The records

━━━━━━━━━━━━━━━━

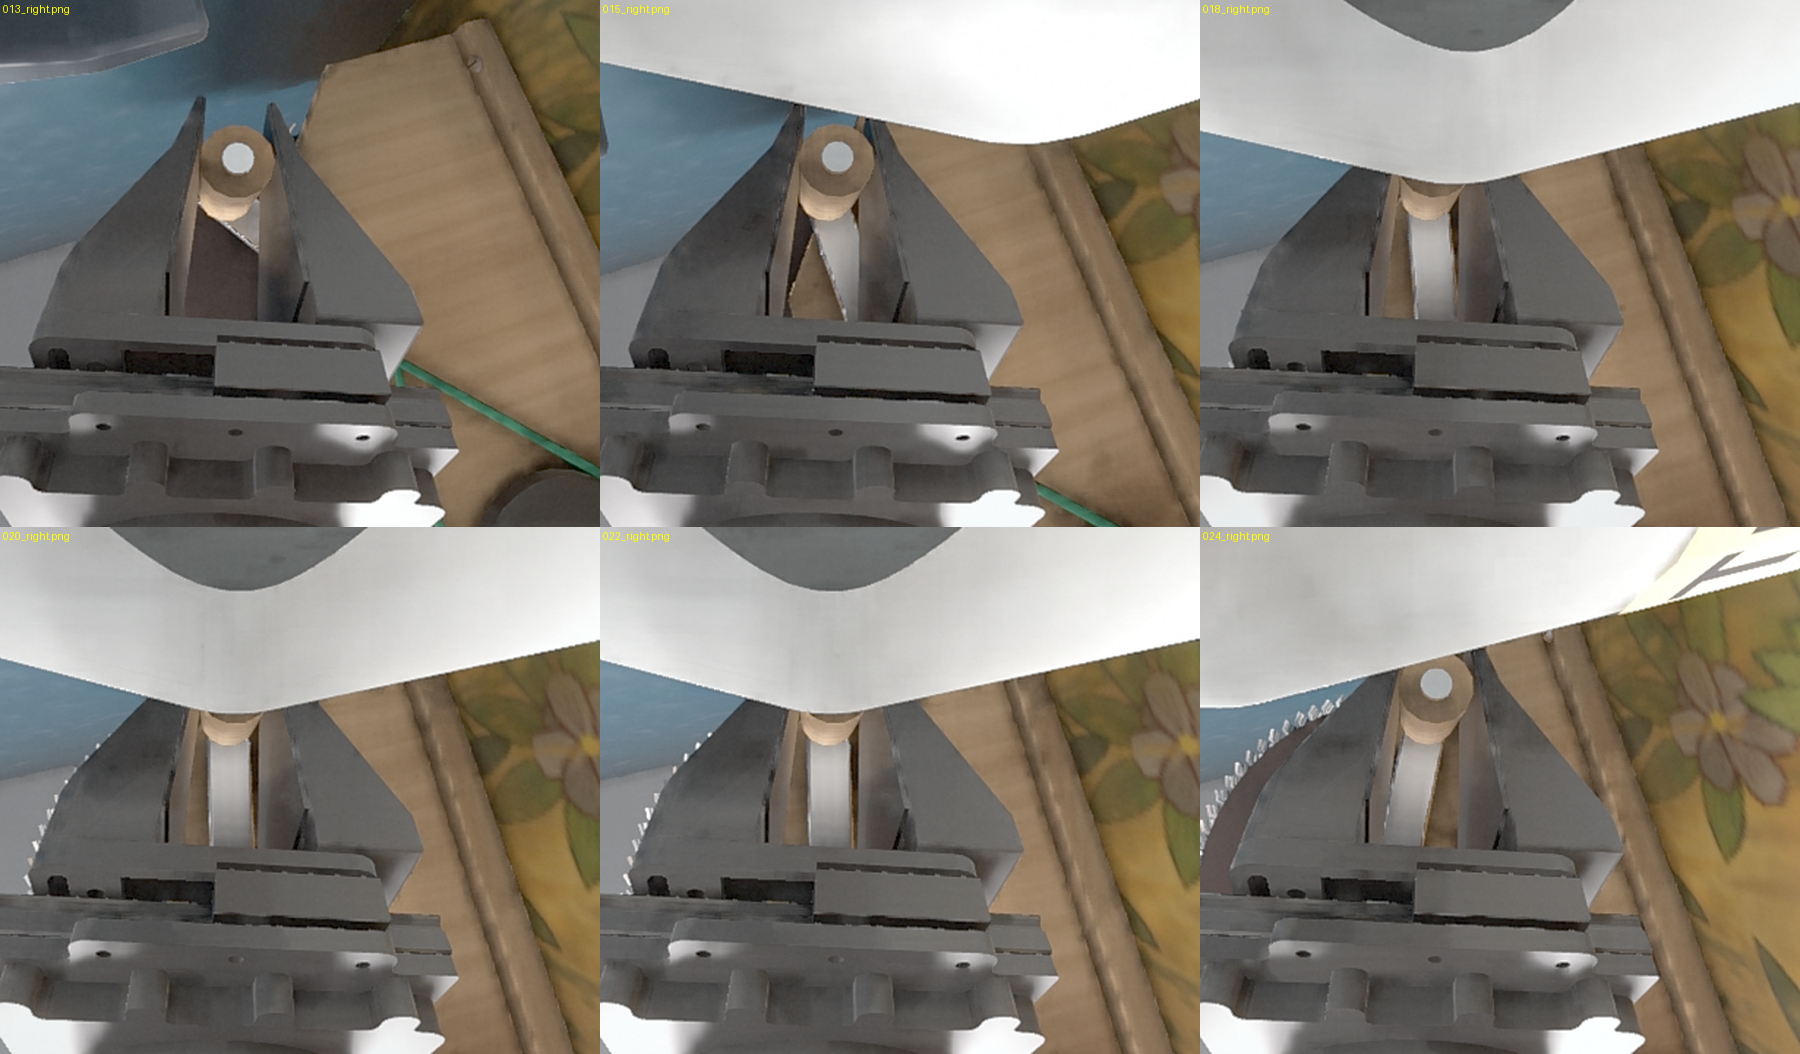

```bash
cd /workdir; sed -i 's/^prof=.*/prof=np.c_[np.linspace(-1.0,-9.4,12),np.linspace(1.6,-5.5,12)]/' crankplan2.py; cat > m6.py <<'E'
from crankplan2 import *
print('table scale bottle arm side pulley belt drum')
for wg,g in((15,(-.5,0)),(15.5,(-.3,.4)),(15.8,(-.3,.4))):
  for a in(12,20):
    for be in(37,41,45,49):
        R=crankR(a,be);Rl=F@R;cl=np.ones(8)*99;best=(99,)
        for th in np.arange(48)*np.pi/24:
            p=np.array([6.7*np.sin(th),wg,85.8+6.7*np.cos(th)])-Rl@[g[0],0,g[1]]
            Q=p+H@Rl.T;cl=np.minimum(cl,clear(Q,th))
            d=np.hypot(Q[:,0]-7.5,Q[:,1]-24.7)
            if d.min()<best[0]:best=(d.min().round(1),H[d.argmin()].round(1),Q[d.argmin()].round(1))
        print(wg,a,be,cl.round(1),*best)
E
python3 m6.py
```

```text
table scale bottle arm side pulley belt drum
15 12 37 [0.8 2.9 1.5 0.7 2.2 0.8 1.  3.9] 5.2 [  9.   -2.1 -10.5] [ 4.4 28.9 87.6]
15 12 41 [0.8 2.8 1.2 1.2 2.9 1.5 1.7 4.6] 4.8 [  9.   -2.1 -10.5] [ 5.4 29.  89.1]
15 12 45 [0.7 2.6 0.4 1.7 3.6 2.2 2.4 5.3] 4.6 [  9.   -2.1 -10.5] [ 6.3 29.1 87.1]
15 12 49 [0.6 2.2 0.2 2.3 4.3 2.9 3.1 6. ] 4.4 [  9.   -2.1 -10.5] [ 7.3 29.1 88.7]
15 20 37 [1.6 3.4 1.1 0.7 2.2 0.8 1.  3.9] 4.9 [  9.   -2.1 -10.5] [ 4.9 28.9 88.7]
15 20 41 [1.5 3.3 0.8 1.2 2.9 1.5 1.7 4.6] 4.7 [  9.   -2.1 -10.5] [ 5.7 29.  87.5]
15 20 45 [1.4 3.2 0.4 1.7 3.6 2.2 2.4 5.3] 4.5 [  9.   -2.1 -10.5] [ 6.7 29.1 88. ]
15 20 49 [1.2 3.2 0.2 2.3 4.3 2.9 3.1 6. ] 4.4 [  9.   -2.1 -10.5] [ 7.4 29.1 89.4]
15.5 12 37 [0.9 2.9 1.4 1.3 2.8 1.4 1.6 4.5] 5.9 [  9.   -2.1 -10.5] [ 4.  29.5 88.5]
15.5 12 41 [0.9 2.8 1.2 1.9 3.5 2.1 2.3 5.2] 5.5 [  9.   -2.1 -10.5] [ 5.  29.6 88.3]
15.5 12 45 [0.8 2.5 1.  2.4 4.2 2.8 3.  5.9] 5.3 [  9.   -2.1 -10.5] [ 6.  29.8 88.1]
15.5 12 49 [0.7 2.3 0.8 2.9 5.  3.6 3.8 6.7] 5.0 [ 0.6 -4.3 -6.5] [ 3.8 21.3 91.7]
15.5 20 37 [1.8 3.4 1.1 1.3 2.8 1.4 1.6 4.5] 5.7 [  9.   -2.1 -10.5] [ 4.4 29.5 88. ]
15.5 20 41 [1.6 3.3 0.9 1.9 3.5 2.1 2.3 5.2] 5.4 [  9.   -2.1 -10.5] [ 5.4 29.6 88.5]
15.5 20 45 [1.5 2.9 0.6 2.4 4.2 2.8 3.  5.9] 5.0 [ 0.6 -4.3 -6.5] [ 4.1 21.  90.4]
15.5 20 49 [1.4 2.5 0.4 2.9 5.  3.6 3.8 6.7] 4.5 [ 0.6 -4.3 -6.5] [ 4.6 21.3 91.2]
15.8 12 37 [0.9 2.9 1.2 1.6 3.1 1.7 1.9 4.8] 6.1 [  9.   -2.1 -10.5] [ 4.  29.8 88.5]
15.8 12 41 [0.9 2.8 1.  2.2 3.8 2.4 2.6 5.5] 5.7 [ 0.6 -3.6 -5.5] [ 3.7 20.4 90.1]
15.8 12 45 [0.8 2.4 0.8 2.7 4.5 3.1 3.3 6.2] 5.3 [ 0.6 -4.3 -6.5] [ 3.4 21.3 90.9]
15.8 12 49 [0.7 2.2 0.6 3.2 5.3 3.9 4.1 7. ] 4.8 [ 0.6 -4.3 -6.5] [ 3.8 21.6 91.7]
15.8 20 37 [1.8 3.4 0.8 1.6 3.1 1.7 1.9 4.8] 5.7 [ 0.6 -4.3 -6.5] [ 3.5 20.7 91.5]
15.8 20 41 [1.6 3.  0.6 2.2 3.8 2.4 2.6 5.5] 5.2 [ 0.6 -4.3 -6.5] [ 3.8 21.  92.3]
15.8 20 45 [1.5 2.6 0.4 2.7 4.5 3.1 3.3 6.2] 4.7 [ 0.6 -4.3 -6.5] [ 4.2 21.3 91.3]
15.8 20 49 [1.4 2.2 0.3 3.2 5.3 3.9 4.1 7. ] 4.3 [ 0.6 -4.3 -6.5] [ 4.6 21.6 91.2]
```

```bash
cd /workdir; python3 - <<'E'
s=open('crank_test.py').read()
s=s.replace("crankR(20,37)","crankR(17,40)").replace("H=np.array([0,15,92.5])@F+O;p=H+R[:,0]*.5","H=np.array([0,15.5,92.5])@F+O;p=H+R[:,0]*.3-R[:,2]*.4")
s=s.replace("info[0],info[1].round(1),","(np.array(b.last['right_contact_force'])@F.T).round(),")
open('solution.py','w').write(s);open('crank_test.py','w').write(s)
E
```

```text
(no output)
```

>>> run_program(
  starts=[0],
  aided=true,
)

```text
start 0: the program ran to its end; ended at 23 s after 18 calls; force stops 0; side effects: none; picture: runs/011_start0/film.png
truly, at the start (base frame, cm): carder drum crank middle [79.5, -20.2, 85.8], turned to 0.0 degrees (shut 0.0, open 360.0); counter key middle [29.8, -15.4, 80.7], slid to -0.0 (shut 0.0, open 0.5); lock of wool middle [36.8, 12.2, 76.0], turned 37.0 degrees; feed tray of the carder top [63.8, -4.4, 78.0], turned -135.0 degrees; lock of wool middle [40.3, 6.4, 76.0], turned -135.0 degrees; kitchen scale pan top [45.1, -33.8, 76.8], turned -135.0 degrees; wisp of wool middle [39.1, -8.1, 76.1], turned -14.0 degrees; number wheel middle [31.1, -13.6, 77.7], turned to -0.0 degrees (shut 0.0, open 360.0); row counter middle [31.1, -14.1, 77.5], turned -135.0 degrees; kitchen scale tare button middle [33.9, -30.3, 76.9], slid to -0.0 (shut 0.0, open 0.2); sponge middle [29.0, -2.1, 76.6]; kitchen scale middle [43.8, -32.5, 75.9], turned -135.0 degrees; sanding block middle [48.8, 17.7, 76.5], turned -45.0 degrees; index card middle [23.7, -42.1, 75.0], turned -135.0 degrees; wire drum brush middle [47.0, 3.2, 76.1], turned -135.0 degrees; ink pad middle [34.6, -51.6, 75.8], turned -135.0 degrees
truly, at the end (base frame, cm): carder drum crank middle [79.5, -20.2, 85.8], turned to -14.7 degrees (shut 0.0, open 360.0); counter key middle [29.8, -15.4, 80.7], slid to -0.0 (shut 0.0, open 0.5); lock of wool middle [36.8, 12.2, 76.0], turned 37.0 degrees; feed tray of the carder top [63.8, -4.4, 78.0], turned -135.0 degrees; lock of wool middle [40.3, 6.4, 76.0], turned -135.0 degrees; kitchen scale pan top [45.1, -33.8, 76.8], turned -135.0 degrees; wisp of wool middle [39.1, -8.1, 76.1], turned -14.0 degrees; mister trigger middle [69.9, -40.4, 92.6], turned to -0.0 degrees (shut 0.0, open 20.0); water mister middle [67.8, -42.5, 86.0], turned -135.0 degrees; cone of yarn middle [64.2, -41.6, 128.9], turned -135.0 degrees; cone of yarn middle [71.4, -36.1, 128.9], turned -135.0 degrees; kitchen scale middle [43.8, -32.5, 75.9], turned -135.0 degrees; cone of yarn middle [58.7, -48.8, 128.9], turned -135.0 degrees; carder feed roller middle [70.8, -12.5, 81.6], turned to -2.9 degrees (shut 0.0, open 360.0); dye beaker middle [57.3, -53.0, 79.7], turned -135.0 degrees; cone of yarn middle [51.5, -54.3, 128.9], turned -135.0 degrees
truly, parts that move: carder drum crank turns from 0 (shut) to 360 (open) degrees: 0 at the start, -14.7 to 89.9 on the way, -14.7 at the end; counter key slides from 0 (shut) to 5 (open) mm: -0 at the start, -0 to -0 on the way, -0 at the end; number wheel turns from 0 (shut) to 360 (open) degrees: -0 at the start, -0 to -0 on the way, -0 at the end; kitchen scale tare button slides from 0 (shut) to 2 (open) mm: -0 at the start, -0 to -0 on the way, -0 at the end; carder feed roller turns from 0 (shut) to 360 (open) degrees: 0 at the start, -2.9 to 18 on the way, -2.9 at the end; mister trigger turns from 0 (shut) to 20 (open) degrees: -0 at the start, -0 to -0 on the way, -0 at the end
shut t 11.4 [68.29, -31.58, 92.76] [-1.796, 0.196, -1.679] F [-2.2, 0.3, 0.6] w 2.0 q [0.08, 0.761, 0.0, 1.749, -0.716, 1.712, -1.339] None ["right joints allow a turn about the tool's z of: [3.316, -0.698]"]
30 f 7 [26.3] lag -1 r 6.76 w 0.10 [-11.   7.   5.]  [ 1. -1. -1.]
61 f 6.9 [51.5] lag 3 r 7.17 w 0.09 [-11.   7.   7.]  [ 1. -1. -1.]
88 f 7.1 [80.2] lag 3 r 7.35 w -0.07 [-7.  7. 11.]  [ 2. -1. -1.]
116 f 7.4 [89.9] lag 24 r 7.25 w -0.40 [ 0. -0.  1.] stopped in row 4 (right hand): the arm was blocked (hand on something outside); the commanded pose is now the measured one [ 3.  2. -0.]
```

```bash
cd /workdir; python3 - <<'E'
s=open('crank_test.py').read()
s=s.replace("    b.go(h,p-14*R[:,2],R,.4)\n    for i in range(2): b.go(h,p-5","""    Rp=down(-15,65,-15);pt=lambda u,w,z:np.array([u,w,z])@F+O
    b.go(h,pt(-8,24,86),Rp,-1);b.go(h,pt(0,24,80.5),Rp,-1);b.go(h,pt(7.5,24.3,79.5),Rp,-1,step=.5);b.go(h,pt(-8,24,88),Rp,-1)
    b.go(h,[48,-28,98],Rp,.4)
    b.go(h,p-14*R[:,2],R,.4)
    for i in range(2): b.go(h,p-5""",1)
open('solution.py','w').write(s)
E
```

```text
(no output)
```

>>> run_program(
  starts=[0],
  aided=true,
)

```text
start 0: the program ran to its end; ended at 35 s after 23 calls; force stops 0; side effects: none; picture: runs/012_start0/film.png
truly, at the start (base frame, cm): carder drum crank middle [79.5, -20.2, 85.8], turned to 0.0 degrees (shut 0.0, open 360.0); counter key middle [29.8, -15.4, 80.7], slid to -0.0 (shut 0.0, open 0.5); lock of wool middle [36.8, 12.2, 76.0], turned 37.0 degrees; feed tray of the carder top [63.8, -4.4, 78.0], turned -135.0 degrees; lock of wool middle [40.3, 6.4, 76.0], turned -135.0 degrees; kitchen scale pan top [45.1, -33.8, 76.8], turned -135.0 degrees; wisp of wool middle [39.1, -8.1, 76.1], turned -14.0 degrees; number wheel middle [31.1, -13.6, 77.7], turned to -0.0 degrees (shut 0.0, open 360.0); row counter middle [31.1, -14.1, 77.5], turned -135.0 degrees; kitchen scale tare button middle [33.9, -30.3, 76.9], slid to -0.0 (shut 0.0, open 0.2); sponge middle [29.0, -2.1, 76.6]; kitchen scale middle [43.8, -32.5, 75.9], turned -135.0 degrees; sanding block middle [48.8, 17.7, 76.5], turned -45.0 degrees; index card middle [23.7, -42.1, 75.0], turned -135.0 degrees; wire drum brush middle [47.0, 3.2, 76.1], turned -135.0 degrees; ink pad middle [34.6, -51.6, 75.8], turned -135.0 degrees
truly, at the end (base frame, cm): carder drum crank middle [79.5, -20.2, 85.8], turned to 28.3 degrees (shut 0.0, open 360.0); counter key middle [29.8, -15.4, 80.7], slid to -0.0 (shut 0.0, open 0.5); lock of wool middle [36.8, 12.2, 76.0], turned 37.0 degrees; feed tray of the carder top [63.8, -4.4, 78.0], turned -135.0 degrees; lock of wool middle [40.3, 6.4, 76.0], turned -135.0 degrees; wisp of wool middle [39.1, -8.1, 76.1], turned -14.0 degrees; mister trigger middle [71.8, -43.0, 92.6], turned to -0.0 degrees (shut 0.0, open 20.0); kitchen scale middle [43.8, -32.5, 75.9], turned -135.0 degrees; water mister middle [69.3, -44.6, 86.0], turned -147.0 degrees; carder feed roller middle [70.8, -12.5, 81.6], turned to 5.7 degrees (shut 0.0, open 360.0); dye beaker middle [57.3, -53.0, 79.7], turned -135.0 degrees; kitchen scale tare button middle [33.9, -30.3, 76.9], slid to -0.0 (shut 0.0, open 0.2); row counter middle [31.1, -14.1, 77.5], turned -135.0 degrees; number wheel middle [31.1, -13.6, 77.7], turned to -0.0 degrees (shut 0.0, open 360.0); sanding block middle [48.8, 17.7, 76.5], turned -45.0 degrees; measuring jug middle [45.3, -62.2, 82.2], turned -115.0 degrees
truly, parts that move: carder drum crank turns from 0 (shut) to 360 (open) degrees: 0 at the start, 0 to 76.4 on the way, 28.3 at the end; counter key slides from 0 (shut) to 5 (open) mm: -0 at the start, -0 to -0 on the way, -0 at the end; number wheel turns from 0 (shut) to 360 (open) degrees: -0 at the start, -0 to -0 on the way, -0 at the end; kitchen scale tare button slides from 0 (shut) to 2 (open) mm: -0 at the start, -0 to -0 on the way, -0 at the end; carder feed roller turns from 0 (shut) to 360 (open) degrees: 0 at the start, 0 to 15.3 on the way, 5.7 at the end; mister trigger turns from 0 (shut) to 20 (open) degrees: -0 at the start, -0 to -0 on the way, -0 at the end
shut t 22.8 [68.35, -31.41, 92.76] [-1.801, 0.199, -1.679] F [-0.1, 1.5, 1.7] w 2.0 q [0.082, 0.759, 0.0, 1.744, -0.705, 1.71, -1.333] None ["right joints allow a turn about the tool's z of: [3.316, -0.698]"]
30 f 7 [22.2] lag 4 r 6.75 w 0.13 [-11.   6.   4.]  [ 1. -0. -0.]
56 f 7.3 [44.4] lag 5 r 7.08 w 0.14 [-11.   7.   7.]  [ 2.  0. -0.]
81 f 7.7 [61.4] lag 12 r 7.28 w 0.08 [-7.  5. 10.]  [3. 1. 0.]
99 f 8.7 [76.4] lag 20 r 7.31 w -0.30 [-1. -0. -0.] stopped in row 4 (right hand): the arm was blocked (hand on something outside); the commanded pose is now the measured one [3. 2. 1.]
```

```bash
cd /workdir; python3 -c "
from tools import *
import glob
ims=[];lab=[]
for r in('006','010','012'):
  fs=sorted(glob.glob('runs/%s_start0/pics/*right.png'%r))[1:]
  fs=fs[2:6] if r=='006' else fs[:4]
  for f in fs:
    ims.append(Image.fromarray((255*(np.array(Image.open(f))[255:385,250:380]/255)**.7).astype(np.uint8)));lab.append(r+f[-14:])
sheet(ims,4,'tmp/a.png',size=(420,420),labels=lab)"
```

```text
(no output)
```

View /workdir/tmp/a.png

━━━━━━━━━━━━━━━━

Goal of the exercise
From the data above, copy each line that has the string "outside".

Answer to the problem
116 f 7.4 [89.9] lag 24 r 7.25 w -0.40 [ 0. -0.  1.] stopped in row 4 (right hand): the arm was blocked (hand on something outside); the commanded pose is now the measured one [ 3.  2. -0.]
99 f 8.7 [76.4] lag 20 r 7.31 w -0.30 [-1. -0. -0.] stopped in row 4 (right hand): the arm was blocked (hand on something outside); the commanded pose is now the measured one [3. 2. 1.]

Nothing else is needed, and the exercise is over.